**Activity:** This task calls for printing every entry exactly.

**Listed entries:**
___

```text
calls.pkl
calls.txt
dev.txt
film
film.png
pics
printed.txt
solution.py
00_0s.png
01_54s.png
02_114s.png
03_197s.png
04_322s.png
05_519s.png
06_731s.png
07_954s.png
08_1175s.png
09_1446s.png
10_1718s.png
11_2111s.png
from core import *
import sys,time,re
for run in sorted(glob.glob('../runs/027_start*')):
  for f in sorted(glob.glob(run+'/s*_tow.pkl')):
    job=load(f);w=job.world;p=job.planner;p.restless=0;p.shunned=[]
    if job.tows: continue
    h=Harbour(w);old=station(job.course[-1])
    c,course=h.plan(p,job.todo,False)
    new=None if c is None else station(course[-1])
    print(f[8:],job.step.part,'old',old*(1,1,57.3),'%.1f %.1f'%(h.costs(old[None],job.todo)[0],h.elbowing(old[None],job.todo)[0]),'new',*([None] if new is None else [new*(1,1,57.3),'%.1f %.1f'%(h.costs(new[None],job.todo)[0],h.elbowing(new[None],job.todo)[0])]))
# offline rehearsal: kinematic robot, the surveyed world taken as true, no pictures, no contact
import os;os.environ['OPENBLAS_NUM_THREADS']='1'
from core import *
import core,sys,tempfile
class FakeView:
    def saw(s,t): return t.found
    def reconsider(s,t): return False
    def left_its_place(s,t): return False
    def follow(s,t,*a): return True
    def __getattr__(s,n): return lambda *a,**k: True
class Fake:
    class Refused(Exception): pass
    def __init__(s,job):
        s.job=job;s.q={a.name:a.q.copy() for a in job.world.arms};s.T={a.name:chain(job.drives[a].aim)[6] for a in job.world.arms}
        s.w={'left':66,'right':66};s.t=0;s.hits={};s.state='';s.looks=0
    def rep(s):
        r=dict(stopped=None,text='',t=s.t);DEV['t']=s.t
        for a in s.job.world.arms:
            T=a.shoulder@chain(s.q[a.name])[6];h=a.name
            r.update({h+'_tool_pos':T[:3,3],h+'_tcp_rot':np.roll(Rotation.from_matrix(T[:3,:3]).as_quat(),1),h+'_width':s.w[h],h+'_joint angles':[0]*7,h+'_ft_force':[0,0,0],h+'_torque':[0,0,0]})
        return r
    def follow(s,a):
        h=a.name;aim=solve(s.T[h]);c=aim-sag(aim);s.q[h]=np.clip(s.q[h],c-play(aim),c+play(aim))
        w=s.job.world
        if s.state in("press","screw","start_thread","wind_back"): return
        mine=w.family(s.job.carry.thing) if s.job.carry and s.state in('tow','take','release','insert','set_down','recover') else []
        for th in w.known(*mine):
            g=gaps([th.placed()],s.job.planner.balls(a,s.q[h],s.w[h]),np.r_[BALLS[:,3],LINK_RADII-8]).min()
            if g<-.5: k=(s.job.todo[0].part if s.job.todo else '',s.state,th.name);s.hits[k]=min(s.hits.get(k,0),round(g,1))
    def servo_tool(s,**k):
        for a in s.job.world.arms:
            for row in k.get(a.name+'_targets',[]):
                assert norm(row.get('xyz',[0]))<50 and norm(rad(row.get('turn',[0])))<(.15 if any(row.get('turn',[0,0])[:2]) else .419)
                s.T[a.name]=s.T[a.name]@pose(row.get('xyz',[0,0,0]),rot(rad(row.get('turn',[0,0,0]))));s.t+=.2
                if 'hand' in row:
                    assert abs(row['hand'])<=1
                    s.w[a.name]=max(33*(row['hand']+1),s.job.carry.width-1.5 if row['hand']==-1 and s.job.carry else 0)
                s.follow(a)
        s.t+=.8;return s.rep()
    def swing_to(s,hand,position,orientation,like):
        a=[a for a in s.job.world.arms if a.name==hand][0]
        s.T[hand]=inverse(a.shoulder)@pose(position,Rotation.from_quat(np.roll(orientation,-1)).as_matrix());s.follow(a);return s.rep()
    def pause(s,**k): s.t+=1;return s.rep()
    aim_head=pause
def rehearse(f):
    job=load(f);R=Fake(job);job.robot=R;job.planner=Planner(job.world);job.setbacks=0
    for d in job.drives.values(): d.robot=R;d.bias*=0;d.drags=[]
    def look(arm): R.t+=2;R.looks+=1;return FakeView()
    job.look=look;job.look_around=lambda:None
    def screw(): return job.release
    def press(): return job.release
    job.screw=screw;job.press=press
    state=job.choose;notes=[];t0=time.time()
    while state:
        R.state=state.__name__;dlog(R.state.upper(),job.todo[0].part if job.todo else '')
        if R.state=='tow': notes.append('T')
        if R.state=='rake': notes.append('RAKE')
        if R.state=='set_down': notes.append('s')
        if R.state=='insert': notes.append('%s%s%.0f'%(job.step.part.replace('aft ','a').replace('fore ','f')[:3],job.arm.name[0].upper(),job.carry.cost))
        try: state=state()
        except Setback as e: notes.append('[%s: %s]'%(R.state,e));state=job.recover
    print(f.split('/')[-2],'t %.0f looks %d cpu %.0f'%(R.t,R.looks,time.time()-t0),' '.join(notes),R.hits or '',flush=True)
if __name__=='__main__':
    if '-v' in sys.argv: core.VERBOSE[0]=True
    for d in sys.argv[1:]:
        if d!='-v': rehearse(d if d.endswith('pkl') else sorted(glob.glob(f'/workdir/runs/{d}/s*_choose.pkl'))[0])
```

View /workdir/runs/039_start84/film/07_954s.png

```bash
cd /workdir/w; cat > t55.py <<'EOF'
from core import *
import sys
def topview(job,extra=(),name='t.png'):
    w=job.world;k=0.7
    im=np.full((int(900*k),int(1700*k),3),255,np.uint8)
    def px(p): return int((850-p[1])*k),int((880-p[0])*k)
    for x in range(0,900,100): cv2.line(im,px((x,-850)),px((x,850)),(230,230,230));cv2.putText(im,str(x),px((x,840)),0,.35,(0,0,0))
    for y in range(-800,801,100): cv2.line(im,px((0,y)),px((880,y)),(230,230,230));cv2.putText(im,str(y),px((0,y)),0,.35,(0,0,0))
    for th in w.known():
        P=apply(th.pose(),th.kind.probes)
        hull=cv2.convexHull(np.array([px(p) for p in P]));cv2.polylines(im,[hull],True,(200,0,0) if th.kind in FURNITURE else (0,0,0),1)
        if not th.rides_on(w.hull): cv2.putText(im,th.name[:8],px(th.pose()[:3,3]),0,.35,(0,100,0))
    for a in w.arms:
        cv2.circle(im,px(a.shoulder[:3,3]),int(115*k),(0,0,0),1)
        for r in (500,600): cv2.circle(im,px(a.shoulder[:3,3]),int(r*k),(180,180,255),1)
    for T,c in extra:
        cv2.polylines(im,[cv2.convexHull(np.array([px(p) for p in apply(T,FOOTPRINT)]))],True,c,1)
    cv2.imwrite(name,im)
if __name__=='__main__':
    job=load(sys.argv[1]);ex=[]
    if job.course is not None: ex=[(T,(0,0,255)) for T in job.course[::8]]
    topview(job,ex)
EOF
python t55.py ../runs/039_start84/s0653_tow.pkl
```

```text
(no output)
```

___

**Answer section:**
```text
calls.pkl
calls.txt
dev.txt
film
film.png
pics
printed.txt
solution.py
00_0s.png
01_54s.png
02_114s.png
03_197s.png
04_322s.png
05_519s.png
06_731s.png
07_954s.png
08_1175s.png
09_1446s.png
10_1718s.png
11_2111s.png
from core import *
import sys,time,re
for run in sorted(glob.glob('../runs/027_start*')):
  for f in sorted(glob.glob(run+'/s*_tow.pkl')):
    job=load(f);w=job.world;p=job.planner;p.restless=0;p.shunned=[]
    if job.tows: continue
    h=Harbour(w);old=station(job.course[-1])
    c,course=h.plan(p,job.todo,False)
    new=None if c is None else station(course[-1])
    print(f[8:],job.step.part,'old',old*(1,1,57.3),'%.1f %.1f'%(h.costs(old[None],job.todo)[0],h.elbowing(old[None],job.todo)[0]),'new',*([None] if new is None else [new*(1,1,57.3),'%.1f %.1f'%(h.costs(new[None],job.todo)[0],h.elbowing(new[None],job.todo)[0])]))
# offline rehearsal: kinematic robot, the surveyed world taken as true, no pictures, no contact
import os;os.environ['OPENBLAS_NUM_THREADS']='1'
from core import *
import core,sys,tempfile
class FakeView:
    def saw(s,t): return t.found
    def reconsider(s,t): return False
    def left_its_place(s,t): return False
    def follow(s,t,*a): return True
    def __getattr__(s,n): return lambda *a,**k: True
class Fake:
    class Refused(Exception): pass
    def __init__(s,job):
        s.job=job;s.q={a.name:a.q.copy() for a in job.world.arms};s.T={a.name:chain(job.drives[a].aim)[6] for a in job.world.arms}
        s.w={'left':66,'right':66};s.t=0;s.hits={};s.state='';s.looks=0
    def rep(s):
        r=dict(stopped=None,text='',t=s.t);DEV['t']=s.t
        for a in s.job.world.arms:
            T=a.shoulder@chain(s.q[a.name])[6];h=a.name
            r.update({h+'_tool_pos':T[:3,3],h+'_tcp_rot':np.roll(Rotation.from_matrix(T[:3,:3]).as_quat(),1),h+'_width':s.w[h],h+'_joint angles':[0]*7,h+'_ft_force':[0,0,0],h+'_torque':[0,0,0]})
        return r
    def follow(s,a):
        h=a.name;aim=solve(s.T[h]);c=aim-sag(aim);s.q[h]=np.clip(s.q[h],c-play(aim),c+play(aim))
        w=s.job.world
        if s.state in("press","screw","start_thread","wind_back"): return
        mine=w.family(s.job.carry.thing) if s.job.carry and s.state in('tow','take','release','insert','set_down','recover') else []
        for th in w.known(*mine):
            g=gaps([th.placed()],s.job.planner.balls(a,s.q[h],s.w[h]),np.r_[BALLS[:,3],LINK_RADII-8]).min()
            if g<-.5: k=(s.job.todo[0].part if s.job.todo else '',s.state,th.name);s.hits[k]=min(s.hits.get(k,0),round(g,1))
    def servo_tool(s,**k):
        for a in s.job.world.arms:
            for row in k.get(a.name+'_targets',[]):
                assert norm(row.get('xyz',[0]))<50 and norm(rad(row.get('turn',[0])))<(.15 if any(row.get('turn',[0,0])[:2]) else .419)
                s.T[a.name]=s.T[a.name]@pose(row.get('xyz',[0,0,0]),rot(rad(row.get('turn',[0,0,0]))));s.t+=.2
                if 'hand' in row:
                    assert abs(row['hand'])<=1
                    s.w[a.name]=max(33*(row['hand']+1),s.job.carry.width-1.5 if row['hand']==-1 and s.job.carry else 0)
                s.follow(a)
        s.t+=.8;return s.rep()
    def swing_to(s,hand,position,orientation,like):
        a=[a for a in s.job.world.arms if a.name==hand][0]
        s.T[hand]=inverse(a.shoulder)@pose(position,Rotation.from_quat(np.roll(orientation,-1)).as_matrix());s.follow(a);return s.rep()
    def pause(s,**k): s.t+=1;return s.rep()
    aim_head=pause
def rehearse(f):
    job=load(f);R=Fake(job);job.robot=R;job.planner=Planner(job.world);job.setbacks=0
    for d in job.drives.values(): d.robot=R;d.bias*=0;d.drags=[]
    def look(arm): R.t+=2;R.looks+=1;return FakeView()
    job.look=look;job.look_around=lambda:None
    def screw(): return job.release
    def press(): return job.release
    job.screw=screw;job.press=press
    state=job.choose;notes=[];t0=time.time()
    while state:
        R.state=state.__name__;dlog(R.state.upper(),job.todo[0].part if job.todo else '')
        if R.state=='tow': notes.append('T')
        if R.state=='rake': notes.append('RAKE')
        if R.state=='set_down': notes.append('s')
        if R.state=='insert': notes.append('%s%s%.0f'%(job.step.part.replace('aft ','a').replace('fore ','f')[:3],job.arm.name[0].upper(),job.carry.cost))
        try: state=state()
        except Setback as e: notes.append('[%s: %s]'%(R.state,e));state=job.recover
    print(f.split('/')[-2],'t %.0f looks %d cpu %.0f'%(R.t,R.looks,time.time()-t0),' '.join(notes),R.hits or '',flush=True)
if __name__=='__main__':
    if '-v' in sys.argv: core.VERBOSE[0]=True
    for d in sys.argv[1:]:
        if d!='-v': rehearse(d if d.endswith('pkl') else sorted(glob.glob(f'/workdir/runs/{d}/s*_choose.pkl'))[0])
```

View /workdir/runs/039_start84/film/07_954s.png

```bash
cd /workdir/w; cat > t55.py <<'EOF'
from core import *
import sys
def topview(job,extra=(),name='t.png'):
    w=job.world;k=0.7
    im=np.full((int(900*k),int(1700*k),3),255,np.uint8)
    def px(p): return int((850-p[1])*k),int((880-p[0])*k)
    for x in range(0,900,100): cv2.line(im,px((x,-850)),px((x,850)),(230,230,230));cv2.putText(im,str(x),px((x,840)),0,.35,(0,0,0))
    for y in range(-800,801,100): cv2.line(im,px((0,y)),px((880,y)),(230,230,230));cv2.putText(im,str(y),px((0,y)),0,.35,(0,0,0))
    for th in w.known():
        P=apply(th.pose(),th.kind.probes)
        hull=cv2.convexHull(np.array([px(p) for p in P]));cv2.polylines(im,[hull],True,(200,0,0) if th.kind in FURNITURE else (0,0,0),1)
        if not th.rides_on(w.hull): cv2.putText(im,th.name[:8],px(th.pose()[:3,3]),0,.35,(0,100,0))
    for a in w.arms:
        cv2.circle(im,px(a.shoulder[:3,3]),int(115*k),(0,0,0),1)
        for r in (500,600): cv2.circle(im,px(a.shoulder[:3,3]),int(r*k),(180,180,255),1)
    for T,c in extra:
        cv2.polylines(im,[cv2.convexHull(np.array([px(p) for p in apply(T,FOOTPRINT)]))],True,c,1)
    cv2.imwrite(name,im)
if __name__=='__main__':
    job=load(sys.argv[1]);ex=[]
    if job.course is not None: ex=[(T,(0,0,255)) for T in job.course[::8]]
    topview(job,ex)
EOF
python t55.py ../runs/039_start84/s0653_tow.pkl
```

```text
(no output)
```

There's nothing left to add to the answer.